In the 1950's, it was scientific belief that DNA was directly involved in protein synthesis, as the cellular function of RNA was not understood. However, based on the fact that reticulocytes and enucleated cells still produced proteins, some scientists deduced that DNA was not directly involved in protein synthesis. Polymerase phosphorylase was predicted to be responsible for cellular RNA synthesis (Losick et al 1976) until 1959 when Samuel B. Weiss and Leonard Gladstone first discovered DNA-dependent RNA polymerizing activity in the nuclear fraction of rat liver cells. Before then, active polymerase was always discovered in RNA extracts of bacterial RNA.

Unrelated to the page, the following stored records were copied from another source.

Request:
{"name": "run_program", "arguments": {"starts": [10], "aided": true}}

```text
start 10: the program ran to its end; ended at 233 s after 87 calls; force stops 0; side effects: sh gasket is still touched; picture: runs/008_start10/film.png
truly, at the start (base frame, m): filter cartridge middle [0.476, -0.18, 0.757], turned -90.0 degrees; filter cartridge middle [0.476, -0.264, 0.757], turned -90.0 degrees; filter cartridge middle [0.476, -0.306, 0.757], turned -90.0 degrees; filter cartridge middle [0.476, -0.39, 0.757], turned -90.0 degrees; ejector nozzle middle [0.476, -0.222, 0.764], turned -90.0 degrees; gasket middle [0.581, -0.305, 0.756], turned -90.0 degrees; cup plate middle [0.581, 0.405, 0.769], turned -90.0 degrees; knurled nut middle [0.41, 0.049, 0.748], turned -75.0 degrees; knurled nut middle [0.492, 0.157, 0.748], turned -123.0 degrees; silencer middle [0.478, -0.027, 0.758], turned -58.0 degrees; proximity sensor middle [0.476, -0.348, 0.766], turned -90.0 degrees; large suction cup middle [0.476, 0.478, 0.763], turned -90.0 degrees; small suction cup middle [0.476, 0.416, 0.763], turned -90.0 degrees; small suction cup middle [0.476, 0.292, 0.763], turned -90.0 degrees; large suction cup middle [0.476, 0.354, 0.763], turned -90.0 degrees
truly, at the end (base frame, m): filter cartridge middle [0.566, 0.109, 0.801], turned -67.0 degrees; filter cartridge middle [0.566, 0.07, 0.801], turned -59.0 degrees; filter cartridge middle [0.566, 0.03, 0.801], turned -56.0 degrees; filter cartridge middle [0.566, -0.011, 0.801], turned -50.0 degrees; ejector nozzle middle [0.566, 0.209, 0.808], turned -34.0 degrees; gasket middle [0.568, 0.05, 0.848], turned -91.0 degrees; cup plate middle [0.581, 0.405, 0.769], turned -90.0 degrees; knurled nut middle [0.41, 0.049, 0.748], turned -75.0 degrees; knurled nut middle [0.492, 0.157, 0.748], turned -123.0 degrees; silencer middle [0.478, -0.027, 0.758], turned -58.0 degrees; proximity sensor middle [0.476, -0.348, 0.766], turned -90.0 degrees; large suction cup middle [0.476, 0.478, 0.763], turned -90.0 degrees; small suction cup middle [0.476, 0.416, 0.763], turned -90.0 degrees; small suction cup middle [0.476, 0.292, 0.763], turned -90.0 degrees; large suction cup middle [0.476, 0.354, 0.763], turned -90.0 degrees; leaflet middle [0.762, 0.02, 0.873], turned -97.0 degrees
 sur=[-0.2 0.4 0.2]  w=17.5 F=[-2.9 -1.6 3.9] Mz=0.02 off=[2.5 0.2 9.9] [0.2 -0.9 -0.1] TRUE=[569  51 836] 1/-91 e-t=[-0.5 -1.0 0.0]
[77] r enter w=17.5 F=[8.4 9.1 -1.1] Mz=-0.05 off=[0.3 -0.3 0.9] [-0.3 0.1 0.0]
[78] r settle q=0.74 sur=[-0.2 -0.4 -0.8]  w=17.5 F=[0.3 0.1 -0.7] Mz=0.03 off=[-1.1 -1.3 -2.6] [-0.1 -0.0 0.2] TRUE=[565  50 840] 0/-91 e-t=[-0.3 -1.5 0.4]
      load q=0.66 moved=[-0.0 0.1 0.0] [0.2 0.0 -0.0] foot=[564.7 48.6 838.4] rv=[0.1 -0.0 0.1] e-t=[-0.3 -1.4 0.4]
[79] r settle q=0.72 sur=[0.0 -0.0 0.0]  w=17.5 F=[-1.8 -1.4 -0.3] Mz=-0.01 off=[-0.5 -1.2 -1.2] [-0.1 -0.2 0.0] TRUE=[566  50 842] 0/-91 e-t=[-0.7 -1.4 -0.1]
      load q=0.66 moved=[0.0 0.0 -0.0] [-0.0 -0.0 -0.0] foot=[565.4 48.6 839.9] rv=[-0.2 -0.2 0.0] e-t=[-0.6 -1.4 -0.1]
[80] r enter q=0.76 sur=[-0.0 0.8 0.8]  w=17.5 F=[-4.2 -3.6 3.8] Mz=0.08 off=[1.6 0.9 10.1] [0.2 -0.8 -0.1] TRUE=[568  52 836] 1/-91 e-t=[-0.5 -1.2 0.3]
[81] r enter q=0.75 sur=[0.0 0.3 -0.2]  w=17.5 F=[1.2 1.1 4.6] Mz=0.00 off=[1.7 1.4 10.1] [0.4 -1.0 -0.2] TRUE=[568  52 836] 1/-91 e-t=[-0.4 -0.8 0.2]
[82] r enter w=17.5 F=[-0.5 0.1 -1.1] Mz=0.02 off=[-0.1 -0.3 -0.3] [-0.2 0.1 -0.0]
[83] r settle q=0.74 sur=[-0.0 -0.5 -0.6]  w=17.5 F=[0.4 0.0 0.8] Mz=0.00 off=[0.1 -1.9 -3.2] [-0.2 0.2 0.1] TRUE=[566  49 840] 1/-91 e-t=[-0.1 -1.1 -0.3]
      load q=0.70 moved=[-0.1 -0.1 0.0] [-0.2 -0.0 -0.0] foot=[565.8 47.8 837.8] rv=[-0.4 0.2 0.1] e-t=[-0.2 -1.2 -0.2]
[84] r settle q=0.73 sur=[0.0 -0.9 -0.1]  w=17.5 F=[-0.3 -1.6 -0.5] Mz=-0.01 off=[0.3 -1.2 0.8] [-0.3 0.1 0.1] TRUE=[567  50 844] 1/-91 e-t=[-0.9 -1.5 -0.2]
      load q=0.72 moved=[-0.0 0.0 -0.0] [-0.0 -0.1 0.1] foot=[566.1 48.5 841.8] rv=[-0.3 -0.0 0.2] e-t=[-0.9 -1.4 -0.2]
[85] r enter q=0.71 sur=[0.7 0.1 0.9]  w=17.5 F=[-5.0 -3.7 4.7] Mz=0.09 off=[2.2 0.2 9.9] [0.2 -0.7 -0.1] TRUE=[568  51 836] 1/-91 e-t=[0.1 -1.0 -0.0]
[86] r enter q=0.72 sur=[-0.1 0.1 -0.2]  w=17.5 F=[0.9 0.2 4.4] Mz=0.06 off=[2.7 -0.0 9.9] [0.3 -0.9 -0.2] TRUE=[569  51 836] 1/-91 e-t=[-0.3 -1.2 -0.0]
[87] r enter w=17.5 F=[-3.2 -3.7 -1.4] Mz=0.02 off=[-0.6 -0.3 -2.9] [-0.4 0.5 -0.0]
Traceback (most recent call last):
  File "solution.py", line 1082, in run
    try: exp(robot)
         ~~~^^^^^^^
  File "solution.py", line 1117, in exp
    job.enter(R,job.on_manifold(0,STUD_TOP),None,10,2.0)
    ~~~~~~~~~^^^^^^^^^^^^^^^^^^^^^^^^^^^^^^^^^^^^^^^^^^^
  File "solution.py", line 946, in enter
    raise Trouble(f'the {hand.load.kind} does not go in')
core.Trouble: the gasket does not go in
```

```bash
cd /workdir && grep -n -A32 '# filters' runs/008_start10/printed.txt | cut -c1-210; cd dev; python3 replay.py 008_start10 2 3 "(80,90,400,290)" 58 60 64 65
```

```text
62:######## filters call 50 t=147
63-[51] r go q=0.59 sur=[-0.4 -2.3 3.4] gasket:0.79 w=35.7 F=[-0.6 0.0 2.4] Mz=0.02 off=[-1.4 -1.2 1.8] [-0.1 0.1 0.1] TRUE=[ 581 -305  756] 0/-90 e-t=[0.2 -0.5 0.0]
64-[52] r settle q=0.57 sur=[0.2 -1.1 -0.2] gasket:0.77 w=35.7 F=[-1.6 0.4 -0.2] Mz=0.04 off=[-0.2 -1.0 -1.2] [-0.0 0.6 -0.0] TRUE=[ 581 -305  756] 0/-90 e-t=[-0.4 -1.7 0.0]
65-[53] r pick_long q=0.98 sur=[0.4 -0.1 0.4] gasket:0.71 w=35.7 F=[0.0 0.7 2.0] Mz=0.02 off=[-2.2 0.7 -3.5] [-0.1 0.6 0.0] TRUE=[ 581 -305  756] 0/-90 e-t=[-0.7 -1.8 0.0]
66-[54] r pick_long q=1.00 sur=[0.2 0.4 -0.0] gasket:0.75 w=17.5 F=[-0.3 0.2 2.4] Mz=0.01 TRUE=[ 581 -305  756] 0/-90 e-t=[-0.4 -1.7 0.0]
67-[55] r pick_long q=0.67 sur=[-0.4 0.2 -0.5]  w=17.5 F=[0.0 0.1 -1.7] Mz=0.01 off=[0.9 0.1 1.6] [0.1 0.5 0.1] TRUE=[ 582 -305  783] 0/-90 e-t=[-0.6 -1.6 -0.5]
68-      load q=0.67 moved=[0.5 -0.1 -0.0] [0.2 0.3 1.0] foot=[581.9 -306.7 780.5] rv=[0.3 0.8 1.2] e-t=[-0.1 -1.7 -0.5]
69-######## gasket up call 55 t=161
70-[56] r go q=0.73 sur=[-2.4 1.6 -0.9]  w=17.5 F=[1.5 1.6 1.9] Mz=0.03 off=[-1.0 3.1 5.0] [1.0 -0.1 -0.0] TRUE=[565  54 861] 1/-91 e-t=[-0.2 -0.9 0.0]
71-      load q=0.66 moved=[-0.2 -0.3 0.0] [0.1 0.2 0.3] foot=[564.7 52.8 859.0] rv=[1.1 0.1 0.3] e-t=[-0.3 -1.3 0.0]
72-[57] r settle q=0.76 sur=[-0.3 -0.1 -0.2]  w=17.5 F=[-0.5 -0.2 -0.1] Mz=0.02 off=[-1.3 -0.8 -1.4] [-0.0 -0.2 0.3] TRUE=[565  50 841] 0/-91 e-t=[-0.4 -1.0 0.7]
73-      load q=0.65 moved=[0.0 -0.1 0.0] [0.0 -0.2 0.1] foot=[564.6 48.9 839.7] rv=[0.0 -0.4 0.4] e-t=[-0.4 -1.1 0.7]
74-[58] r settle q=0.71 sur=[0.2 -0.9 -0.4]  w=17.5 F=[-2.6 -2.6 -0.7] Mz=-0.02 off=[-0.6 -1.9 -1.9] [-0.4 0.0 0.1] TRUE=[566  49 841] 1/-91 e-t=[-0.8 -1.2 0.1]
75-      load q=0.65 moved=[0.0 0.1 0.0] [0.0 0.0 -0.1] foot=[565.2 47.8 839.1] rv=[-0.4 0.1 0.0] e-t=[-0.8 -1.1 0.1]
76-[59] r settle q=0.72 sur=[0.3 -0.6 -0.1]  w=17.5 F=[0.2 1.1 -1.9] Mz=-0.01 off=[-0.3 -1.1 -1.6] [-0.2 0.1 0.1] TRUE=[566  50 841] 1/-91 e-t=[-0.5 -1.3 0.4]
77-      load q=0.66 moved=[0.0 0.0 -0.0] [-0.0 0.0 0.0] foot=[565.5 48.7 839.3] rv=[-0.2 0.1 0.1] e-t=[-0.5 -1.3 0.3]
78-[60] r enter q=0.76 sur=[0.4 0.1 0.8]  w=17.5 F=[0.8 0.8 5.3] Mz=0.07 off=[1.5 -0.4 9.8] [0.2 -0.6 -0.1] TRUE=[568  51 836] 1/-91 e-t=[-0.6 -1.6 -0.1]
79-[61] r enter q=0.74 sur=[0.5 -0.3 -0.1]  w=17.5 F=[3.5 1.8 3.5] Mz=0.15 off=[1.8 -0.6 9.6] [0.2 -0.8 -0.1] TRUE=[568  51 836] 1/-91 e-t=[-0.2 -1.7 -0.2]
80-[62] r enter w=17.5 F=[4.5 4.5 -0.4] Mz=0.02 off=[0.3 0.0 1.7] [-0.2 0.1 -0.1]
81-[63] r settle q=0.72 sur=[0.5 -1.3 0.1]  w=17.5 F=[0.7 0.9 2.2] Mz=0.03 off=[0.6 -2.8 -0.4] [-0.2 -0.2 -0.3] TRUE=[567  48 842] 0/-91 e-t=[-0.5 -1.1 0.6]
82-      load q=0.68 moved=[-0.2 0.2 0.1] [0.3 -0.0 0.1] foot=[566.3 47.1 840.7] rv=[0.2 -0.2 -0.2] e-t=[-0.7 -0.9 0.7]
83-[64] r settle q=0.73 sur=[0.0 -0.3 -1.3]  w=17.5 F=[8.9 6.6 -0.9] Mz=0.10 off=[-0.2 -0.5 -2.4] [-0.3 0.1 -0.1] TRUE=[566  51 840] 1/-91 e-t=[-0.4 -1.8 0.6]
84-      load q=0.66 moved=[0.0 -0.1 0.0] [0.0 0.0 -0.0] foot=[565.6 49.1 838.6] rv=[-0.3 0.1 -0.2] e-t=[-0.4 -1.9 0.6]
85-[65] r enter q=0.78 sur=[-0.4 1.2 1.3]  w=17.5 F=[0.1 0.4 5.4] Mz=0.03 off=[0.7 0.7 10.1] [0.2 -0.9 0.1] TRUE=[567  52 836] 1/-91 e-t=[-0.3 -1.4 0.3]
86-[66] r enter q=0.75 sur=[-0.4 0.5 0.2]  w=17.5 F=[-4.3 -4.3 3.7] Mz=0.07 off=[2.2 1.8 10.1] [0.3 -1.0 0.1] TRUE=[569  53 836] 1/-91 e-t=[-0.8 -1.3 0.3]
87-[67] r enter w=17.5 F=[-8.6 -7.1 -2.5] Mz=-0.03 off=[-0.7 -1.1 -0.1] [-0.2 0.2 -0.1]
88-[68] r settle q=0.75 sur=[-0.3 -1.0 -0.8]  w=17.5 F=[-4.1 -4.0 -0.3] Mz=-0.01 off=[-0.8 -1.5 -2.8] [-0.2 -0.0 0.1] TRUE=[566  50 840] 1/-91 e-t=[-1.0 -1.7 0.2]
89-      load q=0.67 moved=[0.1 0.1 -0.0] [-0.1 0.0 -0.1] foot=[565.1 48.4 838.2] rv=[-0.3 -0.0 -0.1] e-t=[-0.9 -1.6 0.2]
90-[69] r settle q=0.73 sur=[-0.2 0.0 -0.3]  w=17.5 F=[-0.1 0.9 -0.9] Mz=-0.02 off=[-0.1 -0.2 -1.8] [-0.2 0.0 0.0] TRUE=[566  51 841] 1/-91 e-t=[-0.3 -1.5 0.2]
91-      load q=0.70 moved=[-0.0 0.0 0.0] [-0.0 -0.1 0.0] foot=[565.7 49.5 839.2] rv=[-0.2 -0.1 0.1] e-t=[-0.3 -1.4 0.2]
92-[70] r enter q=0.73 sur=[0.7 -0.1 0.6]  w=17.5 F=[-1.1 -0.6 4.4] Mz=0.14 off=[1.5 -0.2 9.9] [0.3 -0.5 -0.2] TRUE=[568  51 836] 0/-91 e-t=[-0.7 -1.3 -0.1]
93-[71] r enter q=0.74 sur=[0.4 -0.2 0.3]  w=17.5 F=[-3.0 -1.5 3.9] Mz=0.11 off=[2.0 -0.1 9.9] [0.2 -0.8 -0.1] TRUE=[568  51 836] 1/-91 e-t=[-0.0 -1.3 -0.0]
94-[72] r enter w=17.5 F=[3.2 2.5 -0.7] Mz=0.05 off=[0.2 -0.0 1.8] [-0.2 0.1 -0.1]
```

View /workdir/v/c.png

Weiss decided to run an experiment based on the assumption that RNA synthesis should be analogous to DNA synthesis (Losick et al 1976). He phosphorylated [32P]-labeled 5'CMP with ATP and crude brewer's yeast. The resultant [32P] was eluted on a Dowex-1-Cl column. A crude rat liver fraction isolated from the lower sedimenting fraction containing cell debris and nuclei showed incorporation of the [32P]-CTP into a TCA-precipitable fraction of RNA. Optimal incorporation of the labeled CTP occurred in the presence of other unlabeled ribonucleotide triphosphates as opposed to diphosphates. Addition of DNase slowed the incorporation, while addition of RNase significantly reduced the RNA chain length. However, Weiss and Gladstone did not indicate the presence of more than one class of RNA polymerase.
Later in 1969, Robert G. Roeder and William L Rutter separated and named the three mammalian RNA polymerases. They considered that there might be three different classes of RNA polymerases based on 3 assumptions:
1. Ribosomal RNA has a base composition different from other classes of RNA molecules.
2. Ribosomal genes are found in the nucleolus, while other classes of RNA molecules are dispersed in the nucleoplasm.
3. The regulation of ribosomal RNA synthesis and "DNA-like RNA," i.e. messenger RNA (mRNA) were independently regulated.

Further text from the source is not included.